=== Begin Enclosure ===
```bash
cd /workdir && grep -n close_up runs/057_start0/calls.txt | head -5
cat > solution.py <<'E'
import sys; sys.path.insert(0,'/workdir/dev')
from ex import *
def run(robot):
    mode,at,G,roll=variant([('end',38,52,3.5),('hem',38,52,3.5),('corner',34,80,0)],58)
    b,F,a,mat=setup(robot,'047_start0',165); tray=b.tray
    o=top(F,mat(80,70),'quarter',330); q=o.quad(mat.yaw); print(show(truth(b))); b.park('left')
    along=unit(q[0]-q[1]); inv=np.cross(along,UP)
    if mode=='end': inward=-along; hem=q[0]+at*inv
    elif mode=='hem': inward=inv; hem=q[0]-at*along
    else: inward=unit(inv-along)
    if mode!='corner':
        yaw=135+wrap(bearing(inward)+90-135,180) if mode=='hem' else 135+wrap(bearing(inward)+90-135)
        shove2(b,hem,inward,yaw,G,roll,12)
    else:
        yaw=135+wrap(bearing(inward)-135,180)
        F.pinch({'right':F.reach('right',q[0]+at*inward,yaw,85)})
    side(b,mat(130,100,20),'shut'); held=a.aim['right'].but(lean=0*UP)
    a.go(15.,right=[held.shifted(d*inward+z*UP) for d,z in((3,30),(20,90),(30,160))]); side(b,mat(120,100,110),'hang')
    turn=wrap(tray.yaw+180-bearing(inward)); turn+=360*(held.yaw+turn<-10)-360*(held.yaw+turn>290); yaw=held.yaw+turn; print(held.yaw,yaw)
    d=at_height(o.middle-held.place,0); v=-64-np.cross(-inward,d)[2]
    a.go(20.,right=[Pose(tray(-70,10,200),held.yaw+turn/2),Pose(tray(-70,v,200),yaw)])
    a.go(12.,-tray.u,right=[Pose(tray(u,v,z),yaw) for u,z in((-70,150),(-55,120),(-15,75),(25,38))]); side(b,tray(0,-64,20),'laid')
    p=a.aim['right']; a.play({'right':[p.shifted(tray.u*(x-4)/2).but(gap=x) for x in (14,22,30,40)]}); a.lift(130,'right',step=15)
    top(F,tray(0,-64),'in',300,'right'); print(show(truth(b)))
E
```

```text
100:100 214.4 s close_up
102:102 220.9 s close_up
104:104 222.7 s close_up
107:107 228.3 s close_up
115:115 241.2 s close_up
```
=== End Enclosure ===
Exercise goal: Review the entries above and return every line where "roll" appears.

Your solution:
    mode,at,G,roll=variant([('end',38,52,3.5),('hem',38,52,3.5),('corner',34,80,0)],58)
        shove2(b,hem,inward,yaw,G,roll,12)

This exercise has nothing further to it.